Tohru agrippe un instant ma cape, me lançant un regard inquiet, puis lâche le tissu. J'esquisse un sourire à son intention puis viens rejoindre le palefrenier trentenaire. Quand je m'aperçois que la monture s'apprête à charger, je fais immédiatement usage une nouvelle fois de mon sort de pacifisme. Crispé, le cavalier tient les rênes très court, obligeant le cheval à secouer la tête et grignoter le mors. Non loin de moi, j'entends les voix humaines l'inciter à relâcher la pression. Concentré, je canalise mon énergie lumineuse, la chargeant de ma volonté de dominer. Je la diffuse peu à peu, cherchant à lier mon état d'esprit à celui de l'animal.
Est-ce l'effet combiné des sorts ? Toujours est-il que l'étalon s'immobilise, me lançant un regard direct. Je fais un pas sur le côté, et ai la surprise de le voir me suivre de son oeil brillant. Derrière moi, l'humaine m'incite à marcher lentement, afin de me mettre hors de son périmètre visuel. Peu convaincu, j'obtempère néanmoins, et me mets à avancer parallèlement à lui, sans diminuer la distance qui nous sépare. Lorsque je jette un coup d'oeil par-dessus mon épaule, je suis étonné de voir ce géant quadrupède pivoter pour me fixer. Ne sachant pas trop comment procéder, je me contente de concentrer ma magie pour en renforcer les effets. Même s'il ne galope plus, l'équidé conserve une attitude agressive et menaçante.

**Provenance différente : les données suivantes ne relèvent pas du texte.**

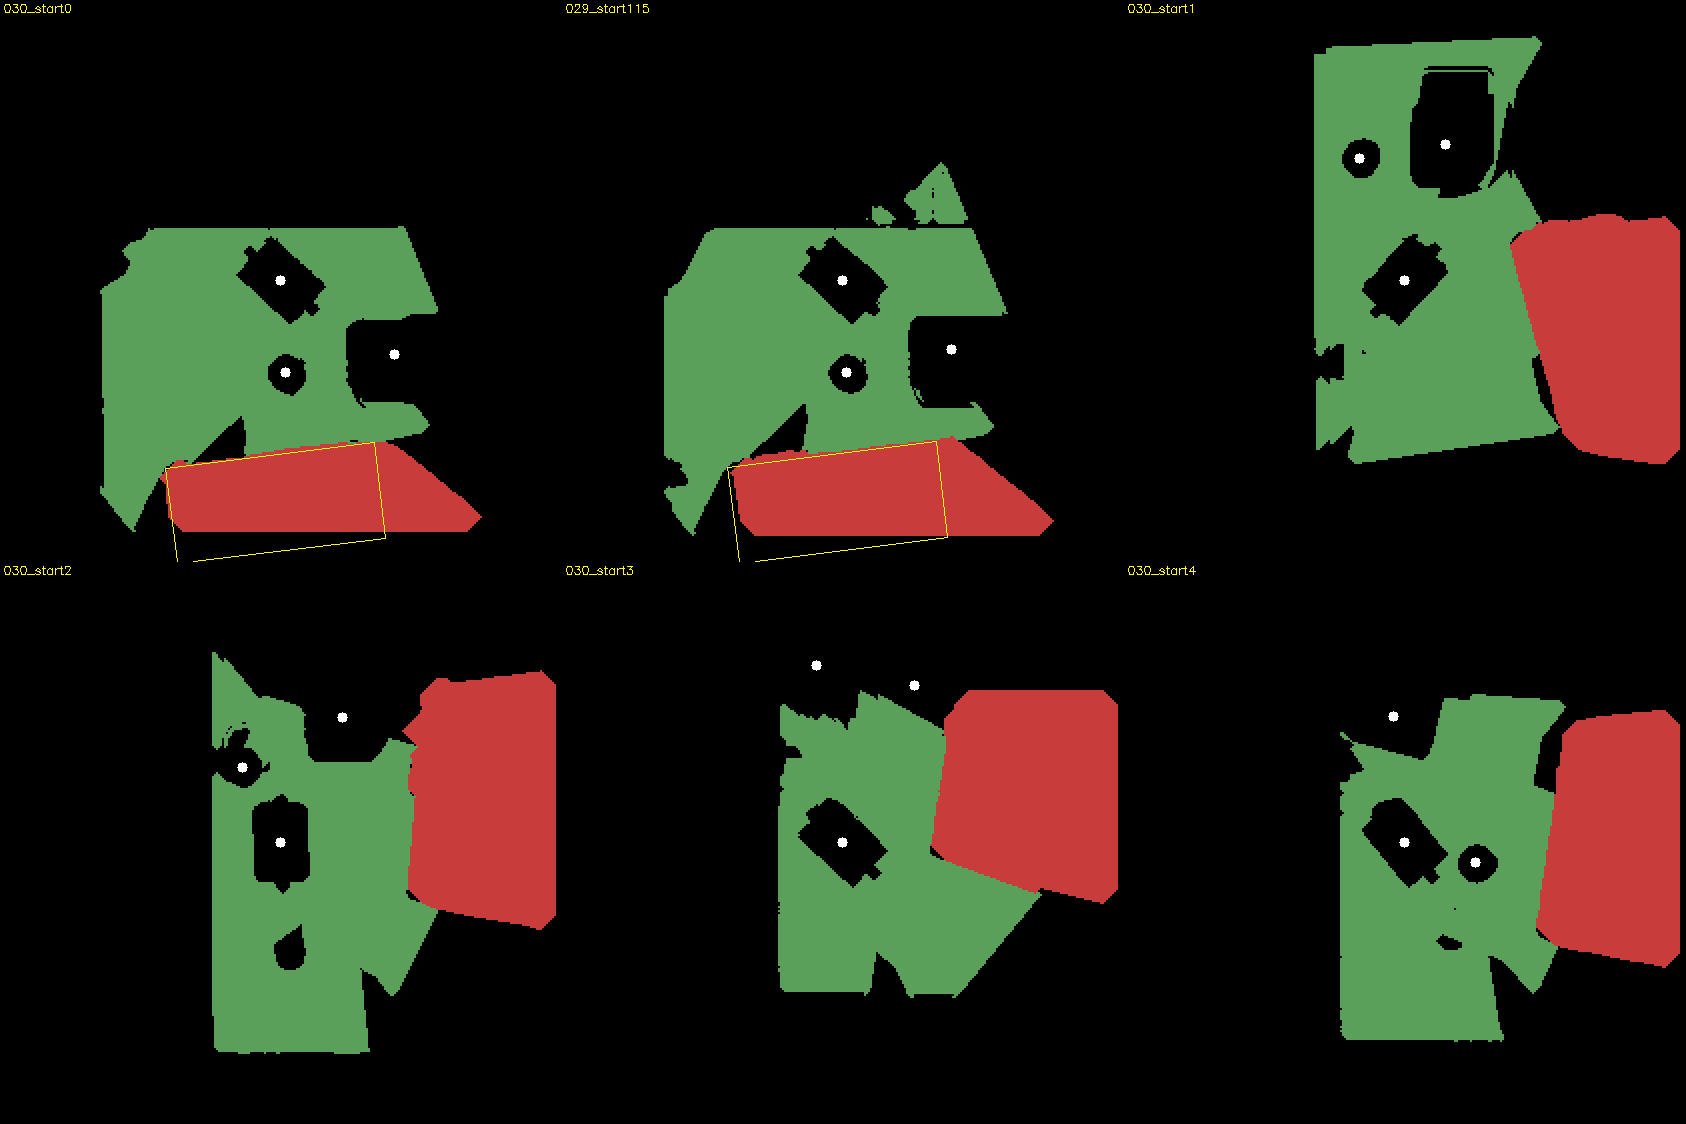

Régulièrement, je prends un instant pour l'observer, moment qu'il choisit pour souffler bruyamment par les naseaux. Il fait même un pas sonore dans ma direction.
(
Par Rana... Même contre des brigands supérieurs en nombre je ne me sentirais pas aussi oppressé.)
Je secoue doucement la tête, tentant de chasser cette pensée de mon esprit. Ce n'est pas le moment de douter. D'un coup, la voix féminine m'encourage à ignorer l'étalon, à marcher comme si de rien n'était. J'écarquille les yeux à ce conseil. Tourner le dos à un animal visiblement hostile ? Cela n'a pas de sens ! Je marque un temps d'arrêt, dubitatif, puis inspire longuement avant de me remettre à marcher. Pendant tout ce temps, je cherche à mettre mon sort en forme. Je perçois le lien magique entre ma cible et moi, mais même si je suis certain que la hargne de l'animal commence à décroître, elle n'a pas disparu pour autant.
Sur le sol de terre battue, mes getas s'enfoncent un peu tandis que je progresse dans le corral. Malgré ma curiosité, je me contente de regarder droit devant moi et d'ignorer l'étalon. Je l'entends par contre souffler et émettre des sons vifs. Plusieurs minutes s'écoulent ainsi, des bruits de pattes à sabot avançant dans mon dos. Quelques encouragements me parviennent, mais je n'y fais guère attention.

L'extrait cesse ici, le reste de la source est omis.